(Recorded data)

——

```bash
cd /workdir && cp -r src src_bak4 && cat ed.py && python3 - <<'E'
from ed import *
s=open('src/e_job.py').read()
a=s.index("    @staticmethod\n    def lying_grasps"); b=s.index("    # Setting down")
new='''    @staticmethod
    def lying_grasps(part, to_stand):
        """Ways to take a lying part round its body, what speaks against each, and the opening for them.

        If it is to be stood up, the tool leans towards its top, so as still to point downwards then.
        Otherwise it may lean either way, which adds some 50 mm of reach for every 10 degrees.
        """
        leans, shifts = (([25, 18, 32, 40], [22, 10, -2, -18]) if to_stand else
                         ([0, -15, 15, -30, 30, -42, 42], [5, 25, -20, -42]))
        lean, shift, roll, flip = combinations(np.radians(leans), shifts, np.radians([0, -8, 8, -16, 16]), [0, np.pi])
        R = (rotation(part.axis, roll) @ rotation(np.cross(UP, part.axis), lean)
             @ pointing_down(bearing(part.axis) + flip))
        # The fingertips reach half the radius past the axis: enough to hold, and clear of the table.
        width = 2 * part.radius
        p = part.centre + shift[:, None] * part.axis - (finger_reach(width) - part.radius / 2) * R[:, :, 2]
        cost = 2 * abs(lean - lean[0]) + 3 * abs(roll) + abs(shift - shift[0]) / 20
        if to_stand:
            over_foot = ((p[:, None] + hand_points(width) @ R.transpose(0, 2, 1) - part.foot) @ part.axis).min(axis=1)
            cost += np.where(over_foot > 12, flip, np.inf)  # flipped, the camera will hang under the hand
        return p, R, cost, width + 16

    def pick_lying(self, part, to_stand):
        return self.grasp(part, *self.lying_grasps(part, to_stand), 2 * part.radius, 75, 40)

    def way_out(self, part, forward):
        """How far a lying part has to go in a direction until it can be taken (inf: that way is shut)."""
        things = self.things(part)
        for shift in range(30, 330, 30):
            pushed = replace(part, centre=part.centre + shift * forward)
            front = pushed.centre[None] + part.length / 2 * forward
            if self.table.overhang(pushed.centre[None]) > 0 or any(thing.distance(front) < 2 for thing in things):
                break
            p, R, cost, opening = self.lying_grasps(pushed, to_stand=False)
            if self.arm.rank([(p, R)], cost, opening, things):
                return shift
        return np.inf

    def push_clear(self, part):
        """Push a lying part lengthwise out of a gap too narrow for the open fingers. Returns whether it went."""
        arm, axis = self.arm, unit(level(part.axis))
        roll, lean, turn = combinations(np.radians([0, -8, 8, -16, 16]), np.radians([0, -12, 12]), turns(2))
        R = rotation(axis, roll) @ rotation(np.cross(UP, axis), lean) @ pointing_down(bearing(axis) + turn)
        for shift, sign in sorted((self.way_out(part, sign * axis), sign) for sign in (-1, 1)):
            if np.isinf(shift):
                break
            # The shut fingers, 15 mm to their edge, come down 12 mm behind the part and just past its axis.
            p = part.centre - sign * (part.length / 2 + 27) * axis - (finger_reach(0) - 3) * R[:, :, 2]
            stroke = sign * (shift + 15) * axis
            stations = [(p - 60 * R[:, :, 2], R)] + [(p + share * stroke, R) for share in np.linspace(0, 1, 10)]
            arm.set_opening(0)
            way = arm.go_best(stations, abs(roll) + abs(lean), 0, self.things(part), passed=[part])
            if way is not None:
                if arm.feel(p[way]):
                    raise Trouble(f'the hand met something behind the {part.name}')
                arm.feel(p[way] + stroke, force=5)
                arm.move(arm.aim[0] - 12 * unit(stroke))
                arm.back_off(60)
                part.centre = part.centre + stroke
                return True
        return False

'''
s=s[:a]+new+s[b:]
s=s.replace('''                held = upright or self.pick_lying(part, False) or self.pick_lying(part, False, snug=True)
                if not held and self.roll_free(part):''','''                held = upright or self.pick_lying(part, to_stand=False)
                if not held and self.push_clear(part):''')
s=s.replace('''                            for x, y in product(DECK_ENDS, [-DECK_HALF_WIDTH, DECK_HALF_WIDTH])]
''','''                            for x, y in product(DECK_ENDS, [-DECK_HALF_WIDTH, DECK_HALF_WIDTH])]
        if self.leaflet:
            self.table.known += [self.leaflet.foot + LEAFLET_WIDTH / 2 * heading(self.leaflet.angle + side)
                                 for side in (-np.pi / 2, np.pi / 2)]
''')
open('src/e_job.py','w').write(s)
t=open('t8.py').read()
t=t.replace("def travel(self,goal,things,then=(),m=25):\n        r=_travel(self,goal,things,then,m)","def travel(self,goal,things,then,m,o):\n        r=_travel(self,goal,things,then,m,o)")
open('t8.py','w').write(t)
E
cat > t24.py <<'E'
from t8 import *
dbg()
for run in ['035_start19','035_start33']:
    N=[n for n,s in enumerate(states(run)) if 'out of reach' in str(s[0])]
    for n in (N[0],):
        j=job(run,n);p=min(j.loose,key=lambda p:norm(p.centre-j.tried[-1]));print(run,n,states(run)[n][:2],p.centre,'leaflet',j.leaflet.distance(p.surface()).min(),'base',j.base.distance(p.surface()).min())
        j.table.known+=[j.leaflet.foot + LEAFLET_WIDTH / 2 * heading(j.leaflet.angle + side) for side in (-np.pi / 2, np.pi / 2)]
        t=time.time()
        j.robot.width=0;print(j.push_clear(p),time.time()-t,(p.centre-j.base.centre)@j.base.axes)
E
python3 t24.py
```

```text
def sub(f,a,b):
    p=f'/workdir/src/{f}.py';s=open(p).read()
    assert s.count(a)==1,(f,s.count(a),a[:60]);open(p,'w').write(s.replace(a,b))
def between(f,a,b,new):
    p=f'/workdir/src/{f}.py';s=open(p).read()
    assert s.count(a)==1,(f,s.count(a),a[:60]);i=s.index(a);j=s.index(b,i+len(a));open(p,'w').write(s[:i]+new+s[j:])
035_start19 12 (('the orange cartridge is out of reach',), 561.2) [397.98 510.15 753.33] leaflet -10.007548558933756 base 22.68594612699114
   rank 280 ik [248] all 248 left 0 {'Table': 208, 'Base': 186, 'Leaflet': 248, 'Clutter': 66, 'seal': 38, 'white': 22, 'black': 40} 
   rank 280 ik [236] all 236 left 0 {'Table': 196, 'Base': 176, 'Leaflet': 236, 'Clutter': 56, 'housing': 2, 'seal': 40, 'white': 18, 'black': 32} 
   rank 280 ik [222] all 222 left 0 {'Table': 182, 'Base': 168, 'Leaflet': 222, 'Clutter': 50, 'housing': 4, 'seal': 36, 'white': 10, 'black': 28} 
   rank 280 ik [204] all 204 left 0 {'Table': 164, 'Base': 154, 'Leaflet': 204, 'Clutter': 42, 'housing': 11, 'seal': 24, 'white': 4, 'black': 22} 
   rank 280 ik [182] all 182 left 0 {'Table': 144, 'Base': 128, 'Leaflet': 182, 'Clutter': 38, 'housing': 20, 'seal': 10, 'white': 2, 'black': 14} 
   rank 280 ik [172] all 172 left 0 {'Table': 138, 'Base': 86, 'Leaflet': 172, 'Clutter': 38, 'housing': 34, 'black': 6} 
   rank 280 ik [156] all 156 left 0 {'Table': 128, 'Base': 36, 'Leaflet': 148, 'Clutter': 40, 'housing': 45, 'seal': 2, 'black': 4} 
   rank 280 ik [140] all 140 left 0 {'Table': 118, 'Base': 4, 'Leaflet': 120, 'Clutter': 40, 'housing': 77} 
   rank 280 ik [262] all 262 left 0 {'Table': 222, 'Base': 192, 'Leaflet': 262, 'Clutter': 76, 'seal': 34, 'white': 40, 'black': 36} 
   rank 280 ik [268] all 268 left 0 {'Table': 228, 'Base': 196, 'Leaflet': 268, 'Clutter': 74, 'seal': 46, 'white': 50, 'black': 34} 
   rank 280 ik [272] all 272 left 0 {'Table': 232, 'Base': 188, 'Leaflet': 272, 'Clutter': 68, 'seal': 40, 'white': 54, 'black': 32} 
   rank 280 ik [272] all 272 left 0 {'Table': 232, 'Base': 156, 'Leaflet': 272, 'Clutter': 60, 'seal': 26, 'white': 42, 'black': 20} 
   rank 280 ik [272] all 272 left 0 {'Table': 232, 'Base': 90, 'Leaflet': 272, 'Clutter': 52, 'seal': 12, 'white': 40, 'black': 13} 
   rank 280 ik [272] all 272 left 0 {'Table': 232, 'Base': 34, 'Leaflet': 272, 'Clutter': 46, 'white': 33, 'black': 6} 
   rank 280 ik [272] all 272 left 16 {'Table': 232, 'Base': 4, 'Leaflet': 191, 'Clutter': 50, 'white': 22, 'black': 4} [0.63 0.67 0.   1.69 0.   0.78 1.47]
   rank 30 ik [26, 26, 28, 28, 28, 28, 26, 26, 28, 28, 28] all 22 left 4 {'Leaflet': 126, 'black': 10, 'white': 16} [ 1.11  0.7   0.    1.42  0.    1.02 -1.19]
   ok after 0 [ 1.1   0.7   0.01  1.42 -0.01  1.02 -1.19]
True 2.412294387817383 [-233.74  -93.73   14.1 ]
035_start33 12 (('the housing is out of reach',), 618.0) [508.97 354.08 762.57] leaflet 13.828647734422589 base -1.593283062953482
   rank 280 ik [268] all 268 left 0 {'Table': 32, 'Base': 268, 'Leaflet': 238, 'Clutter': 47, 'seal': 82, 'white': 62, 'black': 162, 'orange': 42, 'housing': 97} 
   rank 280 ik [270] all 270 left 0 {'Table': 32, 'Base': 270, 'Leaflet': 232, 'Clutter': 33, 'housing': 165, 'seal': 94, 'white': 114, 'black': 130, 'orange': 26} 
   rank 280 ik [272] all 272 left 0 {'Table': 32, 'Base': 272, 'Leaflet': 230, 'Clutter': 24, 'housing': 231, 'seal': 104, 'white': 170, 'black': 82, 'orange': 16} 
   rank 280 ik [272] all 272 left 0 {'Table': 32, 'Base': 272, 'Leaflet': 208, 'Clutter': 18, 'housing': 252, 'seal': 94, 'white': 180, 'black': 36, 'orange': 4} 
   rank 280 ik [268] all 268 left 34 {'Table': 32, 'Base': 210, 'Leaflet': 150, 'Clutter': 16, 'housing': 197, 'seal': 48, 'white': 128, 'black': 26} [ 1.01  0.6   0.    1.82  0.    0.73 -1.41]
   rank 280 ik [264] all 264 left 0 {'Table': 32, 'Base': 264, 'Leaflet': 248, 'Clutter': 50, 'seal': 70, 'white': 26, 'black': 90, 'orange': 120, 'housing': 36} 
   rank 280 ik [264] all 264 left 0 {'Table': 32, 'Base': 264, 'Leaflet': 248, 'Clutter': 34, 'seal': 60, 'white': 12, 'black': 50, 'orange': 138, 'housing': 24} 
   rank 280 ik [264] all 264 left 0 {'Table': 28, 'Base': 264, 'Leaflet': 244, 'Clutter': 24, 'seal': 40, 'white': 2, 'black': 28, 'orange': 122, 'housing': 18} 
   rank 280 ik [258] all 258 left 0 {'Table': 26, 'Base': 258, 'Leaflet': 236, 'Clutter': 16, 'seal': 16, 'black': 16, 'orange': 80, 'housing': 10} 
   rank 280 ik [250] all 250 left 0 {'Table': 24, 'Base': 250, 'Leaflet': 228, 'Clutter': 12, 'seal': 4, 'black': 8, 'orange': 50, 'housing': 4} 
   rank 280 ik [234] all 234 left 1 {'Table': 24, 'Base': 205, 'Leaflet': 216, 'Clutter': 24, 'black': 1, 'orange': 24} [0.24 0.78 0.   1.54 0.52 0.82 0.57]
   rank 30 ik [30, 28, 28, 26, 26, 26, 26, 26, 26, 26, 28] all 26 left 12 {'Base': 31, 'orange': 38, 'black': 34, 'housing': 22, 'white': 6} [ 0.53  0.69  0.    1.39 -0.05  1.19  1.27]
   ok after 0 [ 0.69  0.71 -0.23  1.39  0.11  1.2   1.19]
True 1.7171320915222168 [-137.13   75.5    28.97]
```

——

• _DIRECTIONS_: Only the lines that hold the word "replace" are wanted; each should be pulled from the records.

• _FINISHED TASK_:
            pushed = replace(part, centre=part.centre + shift * forward)
s=s.replace('''                held = upright or self.pick_lying(part, False) or self.pick_lying(part, False, snug=True)
s=s.replace('''                            for x, y in product(DECK_ENDS, [-DECK_HALF_WIDTH, DECK_HALF_WIDTH])]
t=t.replace("def travel(self,goal,things,then=(),m=25):\n        r=_travel(self,goal,things,then,m)","def travel(self,goal,things,then,m,o):\n        r=_travel(self,goal,things,then,m,o)")
    assert s.count(a)==1,(f,s.count(a),a[:60]);open(p,'w').write(s.replace(a,b))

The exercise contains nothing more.